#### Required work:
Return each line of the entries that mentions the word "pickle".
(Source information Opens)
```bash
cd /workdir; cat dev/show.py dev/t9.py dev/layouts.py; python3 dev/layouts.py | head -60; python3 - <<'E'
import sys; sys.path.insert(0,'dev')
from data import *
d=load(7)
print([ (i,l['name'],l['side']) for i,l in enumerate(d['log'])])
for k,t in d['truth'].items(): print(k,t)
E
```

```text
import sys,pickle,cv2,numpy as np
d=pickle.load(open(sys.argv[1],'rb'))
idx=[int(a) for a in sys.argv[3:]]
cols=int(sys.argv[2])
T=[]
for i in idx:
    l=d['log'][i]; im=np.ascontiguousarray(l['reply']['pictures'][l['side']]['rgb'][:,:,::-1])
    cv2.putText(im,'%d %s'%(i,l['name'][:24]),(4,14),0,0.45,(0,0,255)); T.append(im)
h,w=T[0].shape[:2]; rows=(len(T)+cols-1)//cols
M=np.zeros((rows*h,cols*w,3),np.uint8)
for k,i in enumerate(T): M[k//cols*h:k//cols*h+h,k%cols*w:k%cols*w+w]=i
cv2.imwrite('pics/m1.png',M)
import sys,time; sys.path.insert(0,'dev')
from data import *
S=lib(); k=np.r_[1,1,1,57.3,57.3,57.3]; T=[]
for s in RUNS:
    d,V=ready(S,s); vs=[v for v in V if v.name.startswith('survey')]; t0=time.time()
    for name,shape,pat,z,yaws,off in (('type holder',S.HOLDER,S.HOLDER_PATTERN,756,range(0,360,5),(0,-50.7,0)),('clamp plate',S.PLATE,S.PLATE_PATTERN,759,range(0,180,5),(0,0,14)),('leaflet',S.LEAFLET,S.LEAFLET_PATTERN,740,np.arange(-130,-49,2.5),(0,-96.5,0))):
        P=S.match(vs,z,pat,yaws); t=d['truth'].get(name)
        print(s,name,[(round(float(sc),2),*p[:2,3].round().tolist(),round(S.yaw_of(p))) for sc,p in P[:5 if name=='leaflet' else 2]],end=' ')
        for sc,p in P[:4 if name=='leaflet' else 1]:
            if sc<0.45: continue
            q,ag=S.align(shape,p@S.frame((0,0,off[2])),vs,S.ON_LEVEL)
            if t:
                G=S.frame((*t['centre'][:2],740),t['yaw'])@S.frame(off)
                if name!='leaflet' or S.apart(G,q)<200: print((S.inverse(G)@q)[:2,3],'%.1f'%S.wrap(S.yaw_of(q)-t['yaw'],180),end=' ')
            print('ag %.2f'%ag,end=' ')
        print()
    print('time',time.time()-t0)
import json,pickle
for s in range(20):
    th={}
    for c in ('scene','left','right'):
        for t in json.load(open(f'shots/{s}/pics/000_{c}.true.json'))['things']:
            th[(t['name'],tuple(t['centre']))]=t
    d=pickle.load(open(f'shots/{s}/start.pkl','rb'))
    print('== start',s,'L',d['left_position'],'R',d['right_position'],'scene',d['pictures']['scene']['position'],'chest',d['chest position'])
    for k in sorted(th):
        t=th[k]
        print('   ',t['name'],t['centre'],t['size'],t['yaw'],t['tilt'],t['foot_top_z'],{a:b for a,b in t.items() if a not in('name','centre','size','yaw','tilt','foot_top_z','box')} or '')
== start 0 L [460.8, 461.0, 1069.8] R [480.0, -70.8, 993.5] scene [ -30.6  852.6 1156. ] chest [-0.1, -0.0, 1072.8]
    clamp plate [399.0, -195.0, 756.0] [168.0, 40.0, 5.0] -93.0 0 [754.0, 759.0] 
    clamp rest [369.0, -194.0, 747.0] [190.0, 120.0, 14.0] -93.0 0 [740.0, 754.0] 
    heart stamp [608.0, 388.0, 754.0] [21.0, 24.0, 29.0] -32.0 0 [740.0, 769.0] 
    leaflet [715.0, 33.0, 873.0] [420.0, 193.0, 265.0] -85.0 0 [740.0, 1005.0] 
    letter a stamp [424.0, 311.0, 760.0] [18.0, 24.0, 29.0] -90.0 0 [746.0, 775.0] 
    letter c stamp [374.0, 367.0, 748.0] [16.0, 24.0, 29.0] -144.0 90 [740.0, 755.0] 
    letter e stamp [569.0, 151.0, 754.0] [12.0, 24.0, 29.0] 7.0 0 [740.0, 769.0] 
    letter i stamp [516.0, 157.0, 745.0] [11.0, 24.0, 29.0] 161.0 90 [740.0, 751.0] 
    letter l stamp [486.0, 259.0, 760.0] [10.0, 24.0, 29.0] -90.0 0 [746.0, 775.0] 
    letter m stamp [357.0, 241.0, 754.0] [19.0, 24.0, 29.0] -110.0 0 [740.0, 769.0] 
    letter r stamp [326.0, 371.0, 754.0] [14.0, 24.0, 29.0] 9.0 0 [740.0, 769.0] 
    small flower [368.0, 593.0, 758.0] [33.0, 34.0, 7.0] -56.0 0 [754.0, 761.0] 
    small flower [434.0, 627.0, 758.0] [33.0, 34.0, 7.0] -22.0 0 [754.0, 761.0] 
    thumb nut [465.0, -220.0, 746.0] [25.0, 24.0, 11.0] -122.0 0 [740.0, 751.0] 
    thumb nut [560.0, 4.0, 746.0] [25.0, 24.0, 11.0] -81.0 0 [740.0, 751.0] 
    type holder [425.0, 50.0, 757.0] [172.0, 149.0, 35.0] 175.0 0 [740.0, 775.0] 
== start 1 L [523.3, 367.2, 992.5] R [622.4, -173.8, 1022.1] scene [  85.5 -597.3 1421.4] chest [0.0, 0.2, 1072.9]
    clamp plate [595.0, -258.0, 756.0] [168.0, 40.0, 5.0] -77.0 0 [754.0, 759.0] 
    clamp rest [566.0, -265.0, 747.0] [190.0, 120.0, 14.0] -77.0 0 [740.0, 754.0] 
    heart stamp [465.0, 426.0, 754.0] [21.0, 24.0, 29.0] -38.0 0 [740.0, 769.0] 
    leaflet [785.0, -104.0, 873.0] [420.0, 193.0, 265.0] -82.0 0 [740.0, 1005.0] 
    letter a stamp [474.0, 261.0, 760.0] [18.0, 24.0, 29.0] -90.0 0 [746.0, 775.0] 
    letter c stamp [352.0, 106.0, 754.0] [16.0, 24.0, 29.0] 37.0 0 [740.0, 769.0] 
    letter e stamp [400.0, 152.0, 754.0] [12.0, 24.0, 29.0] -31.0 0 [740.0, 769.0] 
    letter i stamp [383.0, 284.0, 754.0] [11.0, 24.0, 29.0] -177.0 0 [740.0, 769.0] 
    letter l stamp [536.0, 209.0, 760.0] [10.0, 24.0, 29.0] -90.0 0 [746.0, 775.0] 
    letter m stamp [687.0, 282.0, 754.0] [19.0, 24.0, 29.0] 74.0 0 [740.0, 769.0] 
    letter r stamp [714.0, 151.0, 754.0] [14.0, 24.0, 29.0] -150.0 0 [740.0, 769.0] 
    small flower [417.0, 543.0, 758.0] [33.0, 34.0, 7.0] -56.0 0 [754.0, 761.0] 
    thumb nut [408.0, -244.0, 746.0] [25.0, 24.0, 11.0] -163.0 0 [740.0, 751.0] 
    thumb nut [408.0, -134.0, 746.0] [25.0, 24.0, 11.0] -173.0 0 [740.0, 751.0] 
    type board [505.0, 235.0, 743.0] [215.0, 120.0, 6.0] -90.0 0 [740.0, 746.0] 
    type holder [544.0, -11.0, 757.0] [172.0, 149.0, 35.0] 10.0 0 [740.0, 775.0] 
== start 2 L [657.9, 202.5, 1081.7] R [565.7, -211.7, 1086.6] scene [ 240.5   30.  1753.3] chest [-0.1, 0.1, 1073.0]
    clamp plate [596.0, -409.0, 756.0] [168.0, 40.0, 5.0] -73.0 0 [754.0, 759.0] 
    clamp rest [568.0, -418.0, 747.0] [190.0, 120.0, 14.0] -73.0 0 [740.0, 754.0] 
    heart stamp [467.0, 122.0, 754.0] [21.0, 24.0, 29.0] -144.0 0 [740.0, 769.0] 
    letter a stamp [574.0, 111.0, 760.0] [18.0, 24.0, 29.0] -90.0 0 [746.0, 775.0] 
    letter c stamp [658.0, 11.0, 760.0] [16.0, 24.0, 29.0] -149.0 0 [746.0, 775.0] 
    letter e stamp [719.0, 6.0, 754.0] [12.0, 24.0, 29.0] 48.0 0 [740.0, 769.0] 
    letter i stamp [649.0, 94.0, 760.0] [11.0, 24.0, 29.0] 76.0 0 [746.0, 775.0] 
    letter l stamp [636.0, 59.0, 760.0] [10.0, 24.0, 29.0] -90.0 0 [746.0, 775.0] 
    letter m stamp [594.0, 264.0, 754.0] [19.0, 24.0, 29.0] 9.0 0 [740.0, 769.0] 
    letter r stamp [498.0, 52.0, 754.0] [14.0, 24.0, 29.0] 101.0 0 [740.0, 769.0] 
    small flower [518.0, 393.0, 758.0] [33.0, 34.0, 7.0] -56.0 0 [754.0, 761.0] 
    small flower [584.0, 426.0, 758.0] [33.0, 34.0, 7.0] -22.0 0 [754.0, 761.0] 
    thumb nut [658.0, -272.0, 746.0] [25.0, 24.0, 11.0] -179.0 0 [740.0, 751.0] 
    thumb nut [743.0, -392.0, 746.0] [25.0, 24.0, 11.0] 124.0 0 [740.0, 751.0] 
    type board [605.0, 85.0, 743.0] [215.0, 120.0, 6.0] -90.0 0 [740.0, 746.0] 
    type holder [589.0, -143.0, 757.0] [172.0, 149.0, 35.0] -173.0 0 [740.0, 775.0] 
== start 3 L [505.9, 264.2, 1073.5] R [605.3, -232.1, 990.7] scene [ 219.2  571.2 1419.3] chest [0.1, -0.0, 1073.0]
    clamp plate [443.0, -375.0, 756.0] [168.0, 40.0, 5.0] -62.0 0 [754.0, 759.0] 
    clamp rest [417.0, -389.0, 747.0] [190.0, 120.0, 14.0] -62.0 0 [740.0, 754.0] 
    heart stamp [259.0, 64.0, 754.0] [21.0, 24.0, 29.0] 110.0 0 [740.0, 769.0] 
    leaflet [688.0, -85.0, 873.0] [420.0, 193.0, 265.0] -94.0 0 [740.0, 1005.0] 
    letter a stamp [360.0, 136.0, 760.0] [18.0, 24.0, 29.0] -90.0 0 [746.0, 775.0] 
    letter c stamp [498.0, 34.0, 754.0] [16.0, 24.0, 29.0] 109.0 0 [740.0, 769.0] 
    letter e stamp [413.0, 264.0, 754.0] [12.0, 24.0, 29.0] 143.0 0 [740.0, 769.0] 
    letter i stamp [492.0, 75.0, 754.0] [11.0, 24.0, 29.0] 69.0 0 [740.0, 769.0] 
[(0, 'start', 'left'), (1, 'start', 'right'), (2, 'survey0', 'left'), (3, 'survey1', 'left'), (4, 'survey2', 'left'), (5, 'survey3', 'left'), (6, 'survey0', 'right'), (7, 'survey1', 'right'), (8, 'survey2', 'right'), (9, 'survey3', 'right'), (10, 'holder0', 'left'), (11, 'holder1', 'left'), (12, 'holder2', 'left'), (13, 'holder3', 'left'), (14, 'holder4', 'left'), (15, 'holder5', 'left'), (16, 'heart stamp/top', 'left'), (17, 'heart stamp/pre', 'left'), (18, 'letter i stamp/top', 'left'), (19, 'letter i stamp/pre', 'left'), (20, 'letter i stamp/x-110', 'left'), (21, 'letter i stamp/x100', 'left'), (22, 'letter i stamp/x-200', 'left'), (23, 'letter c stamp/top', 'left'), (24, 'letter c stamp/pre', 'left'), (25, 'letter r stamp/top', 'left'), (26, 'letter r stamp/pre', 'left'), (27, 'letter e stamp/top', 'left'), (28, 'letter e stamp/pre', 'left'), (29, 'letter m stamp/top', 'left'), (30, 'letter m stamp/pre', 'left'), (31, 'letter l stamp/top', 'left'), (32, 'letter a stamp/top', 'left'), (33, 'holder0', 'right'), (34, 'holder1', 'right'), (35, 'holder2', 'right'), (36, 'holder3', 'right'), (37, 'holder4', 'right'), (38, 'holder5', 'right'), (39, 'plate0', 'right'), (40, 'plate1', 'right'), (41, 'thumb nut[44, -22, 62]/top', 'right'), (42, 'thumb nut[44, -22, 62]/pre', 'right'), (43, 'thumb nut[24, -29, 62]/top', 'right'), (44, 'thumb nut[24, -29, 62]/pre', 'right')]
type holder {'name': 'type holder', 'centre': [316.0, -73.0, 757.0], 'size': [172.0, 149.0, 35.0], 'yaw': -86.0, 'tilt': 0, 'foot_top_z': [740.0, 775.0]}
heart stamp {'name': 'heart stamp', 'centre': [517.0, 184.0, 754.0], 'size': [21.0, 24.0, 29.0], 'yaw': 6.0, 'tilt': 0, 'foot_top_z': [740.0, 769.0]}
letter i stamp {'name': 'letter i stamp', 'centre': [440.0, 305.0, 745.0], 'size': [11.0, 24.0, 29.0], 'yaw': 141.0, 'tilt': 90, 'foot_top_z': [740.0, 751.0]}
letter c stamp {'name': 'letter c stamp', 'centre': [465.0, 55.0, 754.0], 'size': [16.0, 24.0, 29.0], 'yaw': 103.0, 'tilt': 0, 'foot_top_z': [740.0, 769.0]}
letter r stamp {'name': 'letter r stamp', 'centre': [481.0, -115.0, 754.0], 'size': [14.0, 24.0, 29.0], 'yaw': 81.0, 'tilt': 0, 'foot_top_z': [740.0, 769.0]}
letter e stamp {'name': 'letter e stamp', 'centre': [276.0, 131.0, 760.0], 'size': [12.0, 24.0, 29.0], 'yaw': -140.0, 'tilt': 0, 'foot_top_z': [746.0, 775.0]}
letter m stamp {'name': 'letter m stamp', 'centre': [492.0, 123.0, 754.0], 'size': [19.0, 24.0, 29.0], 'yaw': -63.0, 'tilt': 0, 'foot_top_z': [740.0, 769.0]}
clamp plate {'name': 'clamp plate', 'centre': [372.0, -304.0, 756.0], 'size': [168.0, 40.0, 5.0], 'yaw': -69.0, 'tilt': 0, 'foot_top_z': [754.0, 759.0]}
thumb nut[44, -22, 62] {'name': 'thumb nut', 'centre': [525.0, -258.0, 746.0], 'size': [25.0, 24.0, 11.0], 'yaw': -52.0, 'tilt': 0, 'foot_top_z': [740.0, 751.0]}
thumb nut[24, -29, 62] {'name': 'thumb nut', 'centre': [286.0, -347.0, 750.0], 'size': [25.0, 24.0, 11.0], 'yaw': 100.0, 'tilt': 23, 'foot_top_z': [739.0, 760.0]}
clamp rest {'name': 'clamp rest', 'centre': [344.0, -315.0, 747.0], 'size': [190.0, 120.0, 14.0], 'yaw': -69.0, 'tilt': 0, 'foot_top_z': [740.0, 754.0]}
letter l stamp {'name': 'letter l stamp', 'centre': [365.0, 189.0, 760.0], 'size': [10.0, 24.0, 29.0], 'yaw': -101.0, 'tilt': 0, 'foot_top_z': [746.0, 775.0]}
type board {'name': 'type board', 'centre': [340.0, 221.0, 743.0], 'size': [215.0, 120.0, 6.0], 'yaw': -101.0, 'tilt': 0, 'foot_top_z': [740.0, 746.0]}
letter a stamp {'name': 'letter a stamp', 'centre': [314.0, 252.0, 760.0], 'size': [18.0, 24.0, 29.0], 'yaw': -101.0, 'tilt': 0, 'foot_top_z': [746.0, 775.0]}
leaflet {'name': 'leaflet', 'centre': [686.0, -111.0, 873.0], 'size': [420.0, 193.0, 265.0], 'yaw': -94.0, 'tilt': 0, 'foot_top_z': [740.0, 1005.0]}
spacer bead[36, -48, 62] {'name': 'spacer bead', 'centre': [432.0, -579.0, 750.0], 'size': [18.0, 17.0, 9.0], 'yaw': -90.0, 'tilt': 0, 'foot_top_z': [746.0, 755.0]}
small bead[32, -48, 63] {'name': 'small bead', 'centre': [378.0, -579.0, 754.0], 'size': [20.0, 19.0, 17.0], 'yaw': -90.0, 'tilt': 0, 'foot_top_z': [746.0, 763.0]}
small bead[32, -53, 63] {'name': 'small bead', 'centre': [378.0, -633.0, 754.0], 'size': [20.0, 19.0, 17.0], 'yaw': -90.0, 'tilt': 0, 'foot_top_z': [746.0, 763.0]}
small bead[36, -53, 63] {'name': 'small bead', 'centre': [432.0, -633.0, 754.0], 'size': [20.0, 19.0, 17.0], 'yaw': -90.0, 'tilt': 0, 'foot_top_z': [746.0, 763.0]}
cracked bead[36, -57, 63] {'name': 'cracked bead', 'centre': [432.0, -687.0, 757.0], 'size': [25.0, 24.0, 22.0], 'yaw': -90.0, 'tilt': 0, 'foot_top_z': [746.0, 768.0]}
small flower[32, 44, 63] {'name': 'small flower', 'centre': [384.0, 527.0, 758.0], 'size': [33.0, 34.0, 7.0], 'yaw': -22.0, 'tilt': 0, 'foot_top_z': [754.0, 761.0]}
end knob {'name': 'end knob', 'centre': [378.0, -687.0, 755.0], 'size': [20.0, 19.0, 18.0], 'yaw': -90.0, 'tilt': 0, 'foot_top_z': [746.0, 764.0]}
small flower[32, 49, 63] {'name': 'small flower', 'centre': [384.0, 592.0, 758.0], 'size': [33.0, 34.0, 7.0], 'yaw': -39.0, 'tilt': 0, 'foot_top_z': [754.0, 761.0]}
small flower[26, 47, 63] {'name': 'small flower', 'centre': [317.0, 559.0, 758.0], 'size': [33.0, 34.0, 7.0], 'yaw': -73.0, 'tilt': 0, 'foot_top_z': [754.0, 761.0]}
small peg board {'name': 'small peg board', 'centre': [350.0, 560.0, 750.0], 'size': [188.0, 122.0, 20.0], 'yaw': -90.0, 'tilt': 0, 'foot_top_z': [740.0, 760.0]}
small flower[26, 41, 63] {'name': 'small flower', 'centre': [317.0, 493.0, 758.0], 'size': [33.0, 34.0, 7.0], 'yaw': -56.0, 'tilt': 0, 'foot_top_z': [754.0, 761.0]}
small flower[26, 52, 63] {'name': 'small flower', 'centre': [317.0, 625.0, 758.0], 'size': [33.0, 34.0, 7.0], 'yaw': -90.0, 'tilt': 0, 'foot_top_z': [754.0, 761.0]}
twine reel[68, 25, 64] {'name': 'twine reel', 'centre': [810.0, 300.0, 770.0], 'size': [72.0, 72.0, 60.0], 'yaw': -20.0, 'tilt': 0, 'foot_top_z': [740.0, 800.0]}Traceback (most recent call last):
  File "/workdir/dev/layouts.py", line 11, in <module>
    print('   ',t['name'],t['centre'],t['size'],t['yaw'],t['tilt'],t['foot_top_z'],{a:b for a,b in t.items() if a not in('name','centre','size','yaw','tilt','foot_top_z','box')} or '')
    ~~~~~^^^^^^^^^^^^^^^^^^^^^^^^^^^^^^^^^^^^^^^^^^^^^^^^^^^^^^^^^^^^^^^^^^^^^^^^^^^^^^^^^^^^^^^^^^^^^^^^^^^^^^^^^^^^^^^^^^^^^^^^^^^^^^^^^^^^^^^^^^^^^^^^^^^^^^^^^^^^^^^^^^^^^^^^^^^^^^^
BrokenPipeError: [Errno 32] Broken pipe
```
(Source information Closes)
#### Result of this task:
import sys,pickle,cv2,numpy as np
d=pickle.load(open(sys.argv[1],'rb'))
import json,pickle
    d=pickle.load(open(f'shots/{s}/start.pkl','rb'))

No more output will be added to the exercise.